There are certain cases in which denominator of the rational function can not become zero. Consider rational functions :
$$f\left(x\right)=\frac{2{x}^{2}-x+1}{{x}^{2}+1}$$ $$g\left(x\right)=\frac{x+1}{2{x}^{2}-x+1}$$ $$h\left(x\right)=\frac{2{x}^{2}-x+1}{\left|x\right|+1}$$
The denominators of all these functions can not be zero. Under this condition, domain of the function is real number set R.
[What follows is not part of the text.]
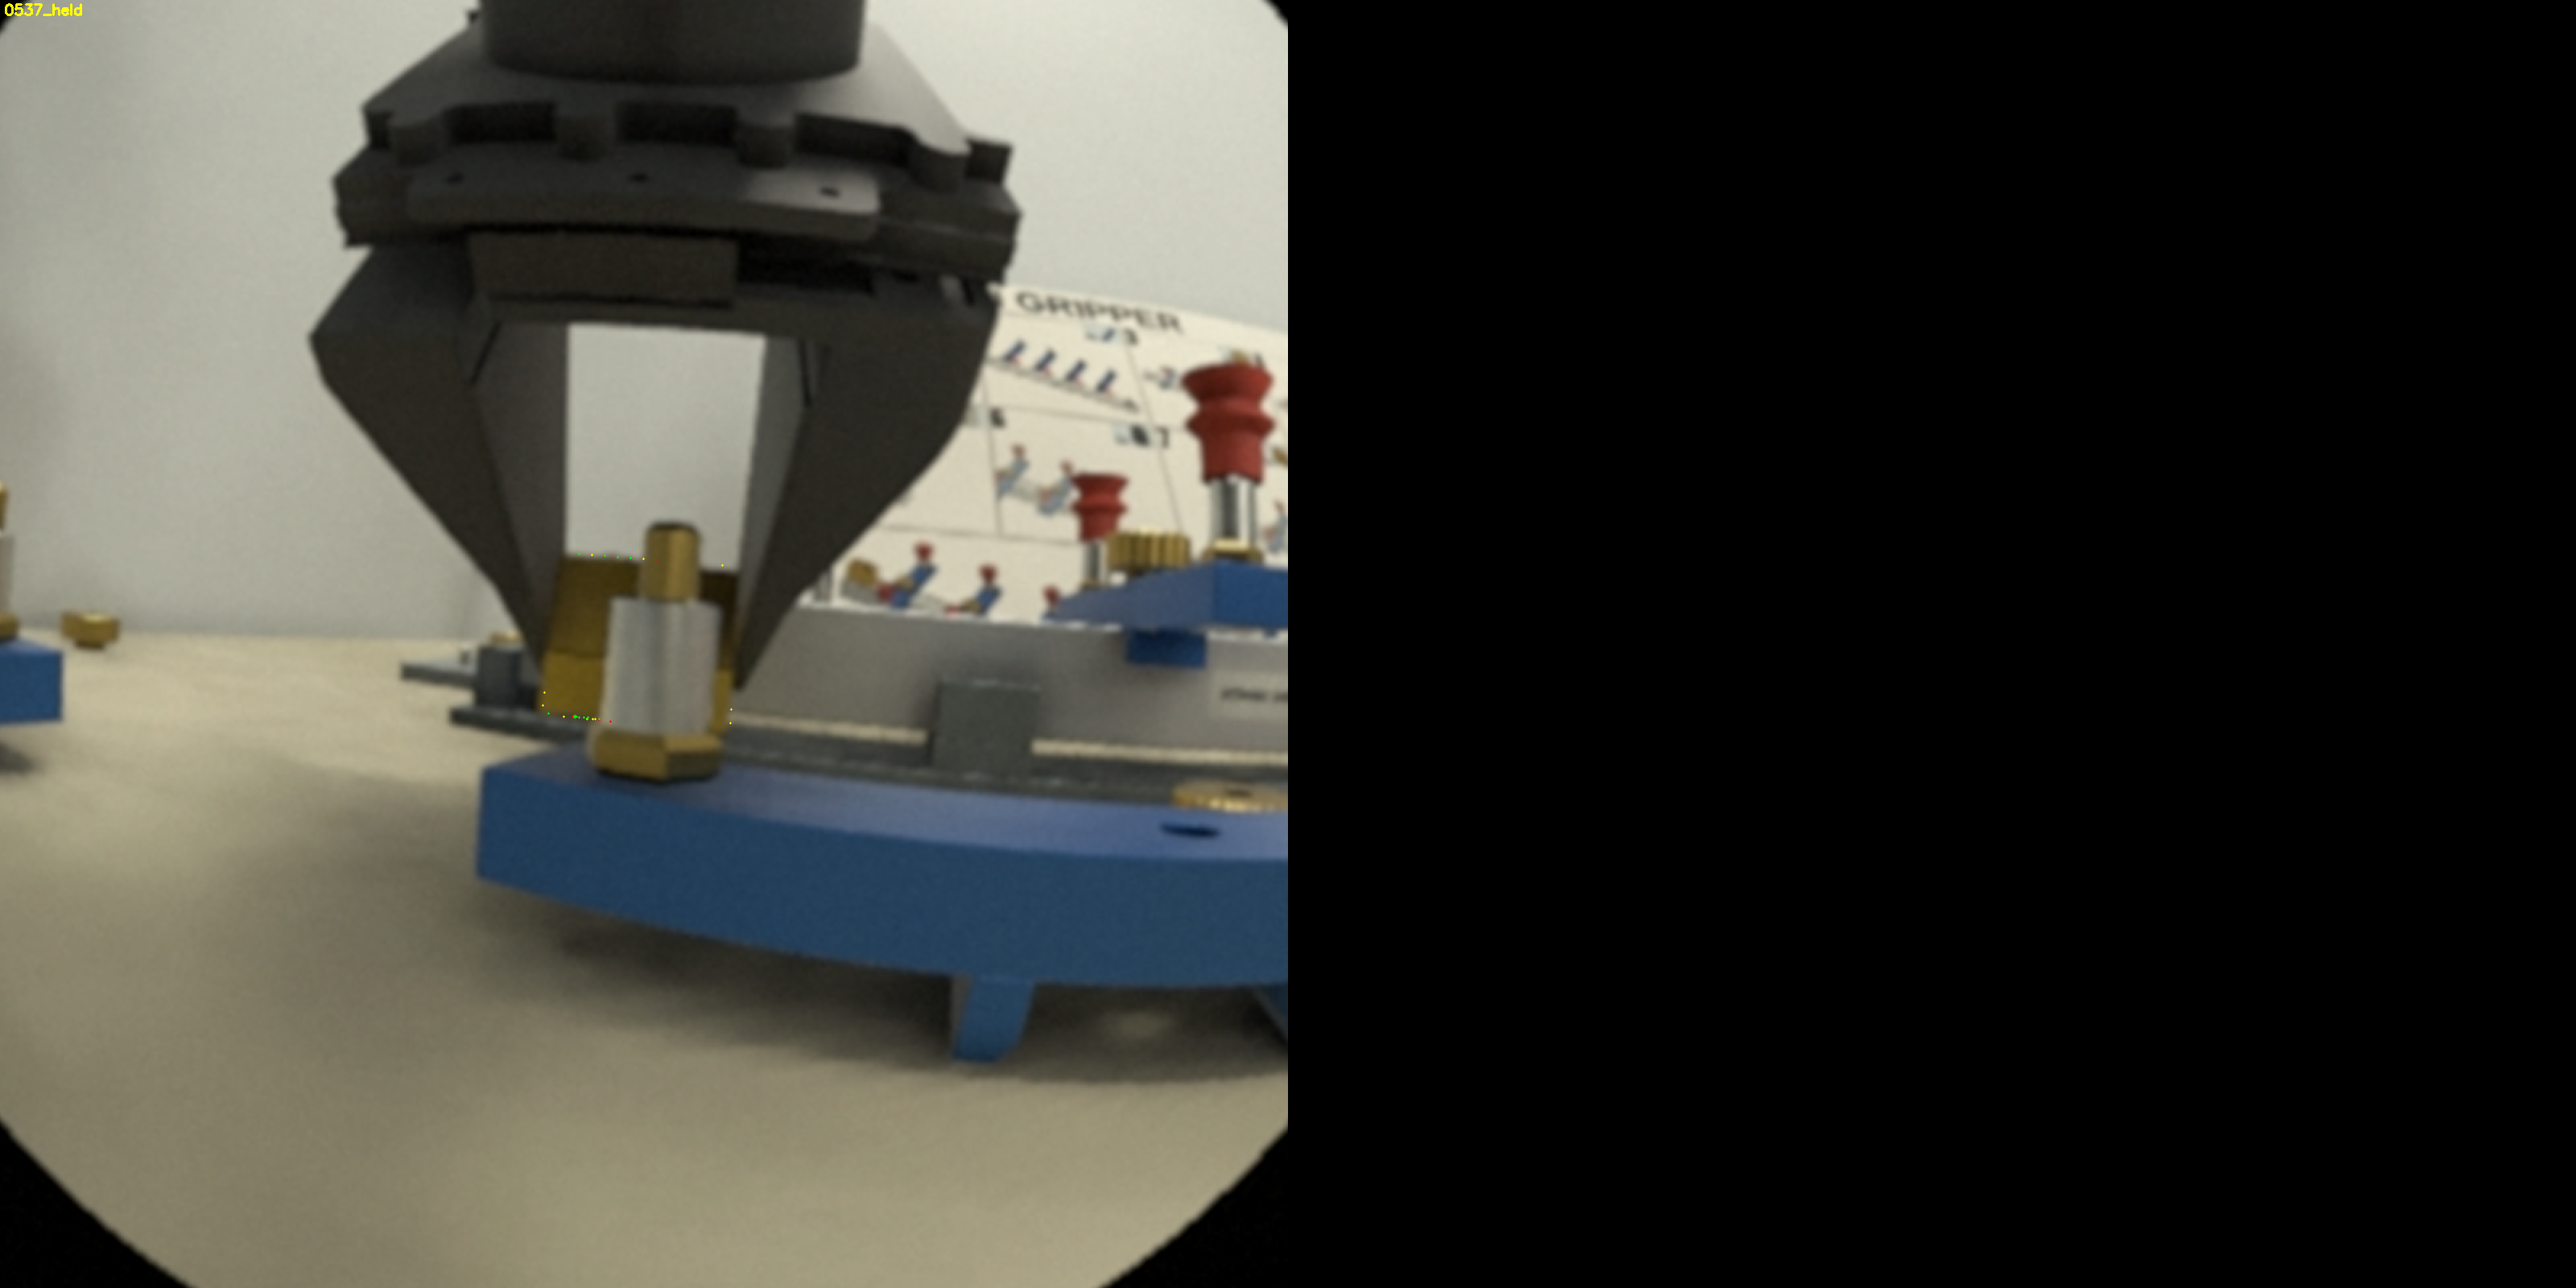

Problem : Find the range of function :
$$f\left(x\right)=\frac{x}{1+{x}^{2}}$$
Solution : The denominator of the given rational function can not be zero. Hence, domain of function is real number set R. There is no exclusion point. Rearranging to form a quadratic equation in x, we have :
$$\Rightarrow y+y{x}^{2}=x$$
$$\Rightarrow y{x}^{2}-x+y=0$$
We should analyze for coefficient of “ ${x}^{2}$ ” in the quadratic equation. For quadratic equation, coefficient of “ ${x}^{2}$ ” can not be zero i.e. y ≠ 0. For real x, y ≠ 0 and D≥0 :
$$D={\left(-1\right)}^{2}-4XyXy=1-4{y}^{2}\ge 0$$ $$\Rightarrow {y}^{2}\ge \frac{1}{4}$$ $$\Rightarrow y\in [-\frac{1}{2},\frac{1}{2}]$$
What if y=0? Putting this value in the quadratic equation, we have :
$$\Rightarrow 0-x+0=0$$
$$\Rightarrow x=0$$
This is included in the domain. Hence, y=0 is included in the range. The range of the rational function, therefore, remains unaffected :
$$\Rightarrow y\in [-\frac{1}{2},\frac{1}{2}]$$
Problem : Find the range of the function :
$$y=f\left(x\right)=\frac{{x}^{2}-5x+4}{{x}^{2}-3x+2}$$
Solution : We see that discrimanants of numerator and denominator polynomials are positive. On factorizing,
$$\Rightarrow y=\frac{{x}^{2}-5x+4}{{x}^{2}-3x+2}=\frac{\left(x-1\right)\left(x-4\right)}{\left(x-1\right)\left(x-2\right)}$$
Clearly, rational function is not defined for x=1 and x=2. Domain of the function is R- {1,2). For the sake of determining range, the limiting values of function for these values of x are obtained by canceling (x-1) from numerator and denominator :
$$\Rightarrow y=\frac{\left(x-4\right)}{\left(x-2\right)}$$
For x=1, y = 3. For x=2, however, the function value is indeterminate. In totality, we need to exclude y=3 from the interval of real values of y. Now, in order to determine real values of y, we rearrange the given function to form a quadratic equation in x :
$$\Rightarrow y{x}^{2}-3yx+2y={x}^{2}-5x+4$$ $$\Rightarrow \left(y-1\right){x}^{2}+\left(5-3y\right)x+2y-4=0$$
We should analyze for coefficient of “ ${x}^{2}$ ” in the quadratic equation. For quadratic equation, coefficient of “ ${x}^{2}$ ” can not be zero i.e. y-1 ≠ 0. For real x, y-1 ≠ 0 and D≥0.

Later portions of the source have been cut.